A key focus of Roden's gift is the early recruitment and retention of
high-aptitude future engineers with outstanding leadership potential through
the Roden Engineering Leadership Program. A total of 40 high school students
will be identified for financial support for four years of engineering studies
at UT. Through an array of carefully-tailored seminars and mentorships,
they'll gain the fast-track access to scores of top corporate leaders that
will prove invaluable to their future entrepreneurial careers. They'll emerge
familiar, as well, with non-technical subject areas vital to success in the
business world.
"How many times do kids go to school, but don't get a background on how
to run their own business if they want to?" he says. "If you have a
course in business law, elementary accounting, a little economics and so
forth, you've got a background that you can always fall back on."
Roden's gift complements the Clint Murchison Chair of Free Enterprise
established in 1976 to foster the teaching and practice of free enterprise
throughout the world. To its original globally-oriented mission has now been
added a more localized one: the creation of a campus-wide culture of
entrepreneurship at the individual level, among the entire UT engineering
community. "That's a tall order, but it's our vision," says Dr.
Steve Nichols (B.S.M.E. '72, M.S.M.E. '73, Ph.D. '75) who took the chair's
helm in the new position of faculty fellow on September 1.
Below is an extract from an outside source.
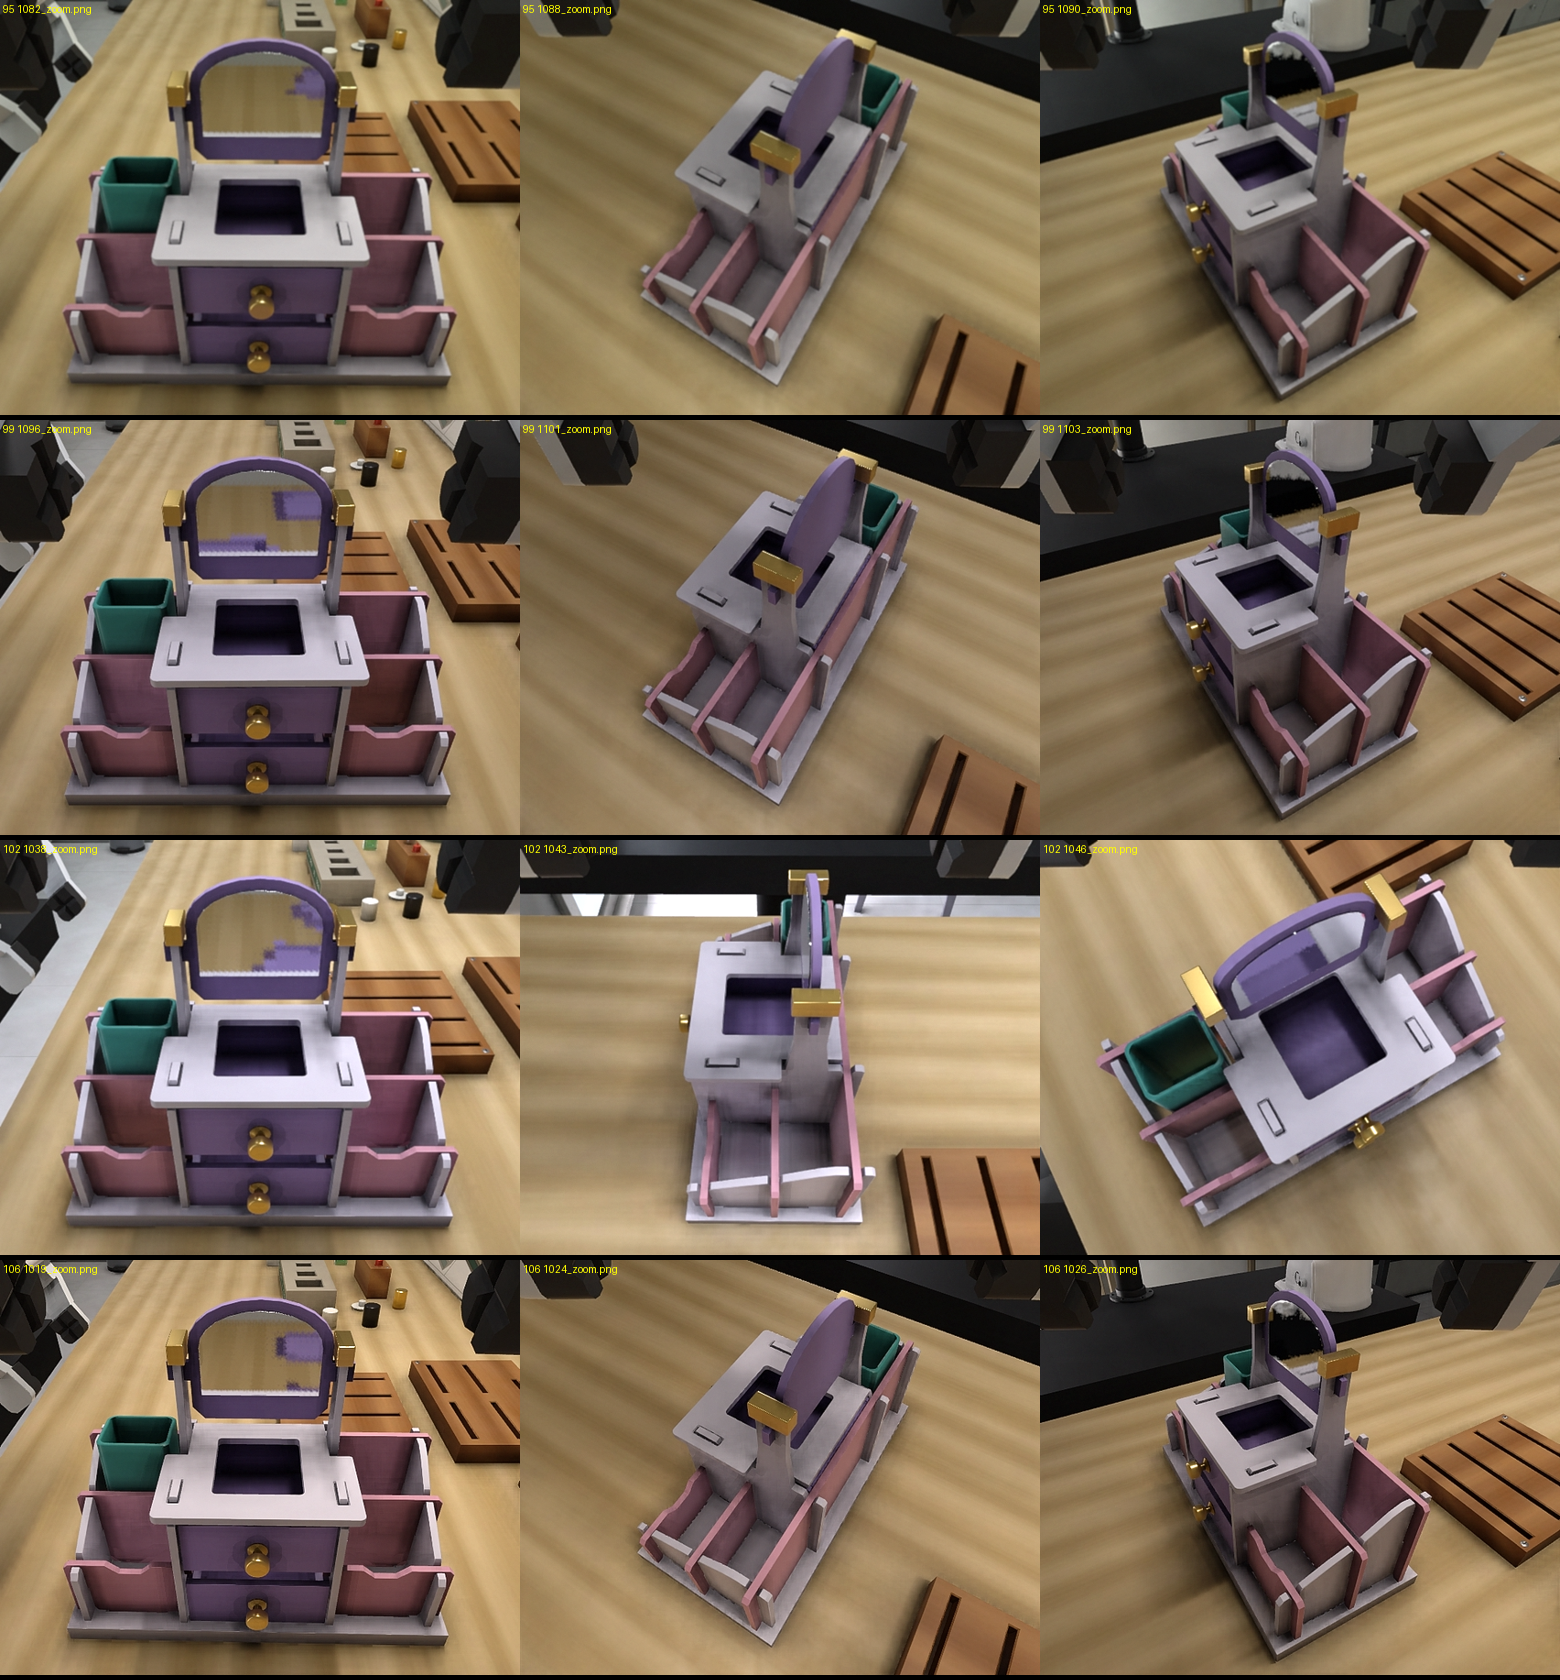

The vision mandates that graduates combine superb technical expertise with the
non-technical skills of imagination and flexibility. It applies the qualities
of creativity, innovation and leadership to the development and
commercialization of future technologies at The University. It is enriched by
ties to other free enterprise-related UT entities such as The McCombs School
of Business, the College of Natural Sciences, and the Law School. Ted Roden,
like the five Texas Engineering Exes profiled here, started out an engineer
and became an entrepreneur through a mixture of the planned-for and the
unanticipated. During World War II, he put his chemical engineering knowledge
to use in service of his country when he was drafted out of college to serve
on the top-secret Manhattan Project. Later he joined his brother's prosperous
West Texas package-store business as supervisor of the company's construction
efforts and store expansion. When a chance came to acquire a major brewery's
distributorship, he branched out, with great success, on his own.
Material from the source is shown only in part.